A second cost was hospital care costs which accounted for nearly 40% of the increase in expenditures. “Hospital care is a summation of incurred benefits for inpatient hospital care, outpatient hospital care, and hospital-based hospice, hospital-based nursing home care and hospital-based home health care. Also included in hospital care are estimated ’combined billing’ amounts for services of hospital-based physicians…” (2). Examining this definition, administrative costs are glaringly missing. In 1999, administrative costs accounted for 24.3% of hospital expenses and were increasing (4). Conservatively assuming that the same percentage of administrative costs account for the increase in expenditures, this 24.7% would translate to about 9.7 billion in 2010.

Physician and clinical services includes offices of physicians and outpatient care centers, plus the portion of medical and diagnostic laboratories services that are billed independently by laboratories. Physician services account for 81% of these expenditures, but this portion of the physician and clinical services grew only 1.8% in 2010. Recalculating using 81% of the 515.5 billion for physician and clinical services and a 1.8% increase, the increase in expenditures for physician services accounted for 7.5 billion. According to the article in Health Affairs, 2010 was a year when people decided to forgo care, slowing growth in elective hospital procedures, the number of prescriptions dispensed, and physician office visits (1). In other words, less healthcare led to a slowing of expenses.

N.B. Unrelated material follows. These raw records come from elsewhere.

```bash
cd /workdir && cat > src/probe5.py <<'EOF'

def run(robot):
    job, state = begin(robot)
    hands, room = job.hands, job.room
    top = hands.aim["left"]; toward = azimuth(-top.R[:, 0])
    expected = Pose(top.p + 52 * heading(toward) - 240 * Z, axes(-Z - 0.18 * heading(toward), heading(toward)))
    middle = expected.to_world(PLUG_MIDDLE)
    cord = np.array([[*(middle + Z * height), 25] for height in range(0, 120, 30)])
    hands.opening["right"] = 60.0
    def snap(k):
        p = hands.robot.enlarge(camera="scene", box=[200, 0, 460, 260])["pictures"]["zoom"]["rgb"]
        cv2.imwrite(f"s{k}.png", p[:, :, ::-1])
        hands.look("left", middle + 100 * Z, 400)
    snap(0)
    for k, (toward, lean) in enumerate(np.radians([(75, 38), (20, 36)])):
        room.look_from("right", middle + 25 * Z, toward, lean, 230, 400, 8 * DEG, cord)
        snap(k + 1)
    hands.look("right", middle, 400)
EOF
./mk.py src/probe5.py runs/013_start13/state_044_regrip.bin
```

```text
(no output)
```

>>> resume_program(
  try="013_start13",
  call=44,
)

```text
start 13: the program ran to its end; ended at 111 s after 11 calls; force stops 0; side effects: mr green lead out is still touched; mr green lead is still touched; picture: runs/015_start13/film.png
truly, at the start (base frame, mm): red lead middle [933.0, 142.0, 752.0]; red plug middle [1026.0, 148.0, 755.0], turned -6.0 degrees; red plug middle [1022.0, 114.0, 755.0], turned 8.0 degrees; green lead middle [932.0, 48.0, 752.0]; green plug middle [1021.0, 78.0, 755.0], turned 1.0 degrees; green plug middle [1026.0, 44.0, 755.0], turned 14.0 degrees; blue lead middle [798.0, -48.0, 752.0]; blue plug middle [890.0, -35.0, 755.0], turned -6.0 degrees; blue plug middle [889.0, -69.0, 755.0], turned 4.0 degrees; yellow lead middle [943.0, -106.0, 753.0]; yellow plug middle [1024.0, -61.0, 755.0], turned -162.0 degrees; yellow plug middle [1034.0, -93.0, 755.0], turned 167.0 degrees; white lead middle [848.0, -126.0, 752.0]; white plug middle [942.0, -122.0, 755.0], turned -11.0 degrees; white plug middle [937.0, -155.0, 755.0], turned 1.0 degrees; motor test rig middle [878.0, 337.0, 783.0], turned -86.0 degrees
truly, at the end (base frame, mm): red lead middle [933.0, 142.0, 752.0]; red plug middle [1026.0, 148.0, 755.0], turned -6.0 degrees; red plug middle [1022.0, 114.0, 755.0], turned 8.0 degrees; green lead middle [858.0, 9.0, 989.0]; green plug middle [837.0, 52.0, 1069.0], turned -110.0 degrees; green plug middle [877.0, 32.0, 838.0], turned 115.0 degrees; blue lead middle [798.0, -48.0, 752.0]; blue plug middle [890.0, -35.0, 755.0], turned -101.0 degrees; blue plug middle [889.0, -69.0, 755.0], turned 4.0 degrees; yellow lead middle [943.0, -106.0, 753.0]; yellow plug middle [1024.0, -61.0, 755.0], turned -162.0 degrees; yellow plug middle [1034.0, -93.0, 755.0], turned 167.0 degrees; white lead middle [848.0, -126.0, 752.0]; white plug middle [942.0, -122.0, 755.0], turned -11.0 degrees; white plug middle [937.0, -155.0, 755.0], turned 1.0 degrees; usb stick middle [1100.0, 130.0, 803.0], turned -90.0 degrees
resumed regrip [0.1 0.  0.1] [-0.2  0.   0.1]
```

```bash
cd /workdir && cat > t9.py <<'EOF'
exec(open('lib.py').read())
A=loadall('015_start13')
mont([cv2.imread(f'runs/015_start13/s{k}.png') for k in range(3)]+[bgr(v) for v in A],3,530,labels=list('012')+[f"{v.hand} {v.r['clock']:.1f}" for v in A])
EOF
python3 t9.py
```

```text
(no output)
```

The above data suggest that physicians account for only about 16% of the healthcare costs and their portion of the healthcare pie seems to be decreasing compared to other healthcare expenditures. To control healthcare costs but not decrease healthcare, policymakers need to focus on those areas of expenditures that account for much of the increase in cost, and especially those that provide no healthcare product. Cuts in the net cost of health insurance and hospital administrative costs would seem two areas where considerable cost savings could be achieved with little to no reduction in patient care.

Richard A. Robbins, MD

Editor, Southwest Journal of Pulmonary and Critical Care

References

  1. Martin AB, Lassman D, Washington B, Catlin A; the National Health Expenditure Accounts Team. Growth In US Health Spending Remained Slow In 2010; Health Share Of Gross Domestic Product Was Unchanged From 2009. Health Aff (Millwood) 2012;31:208-219.
  2. https://www.cms.gov/NationalHealthExpendData/downloads/dsm-10.pdf (accessed 1-17-12).
  3. http://thinkprogress.org/health/2009/08/05/170897/are-health-insurers-making-too-much-money/?mobile=nc (accessed 1-17-12).
  4. Woolhandler S, Campbell T, Himmelstein DU. Costs of health care administration in the United States and Canada. N Engl J Med 2003;349:768-75.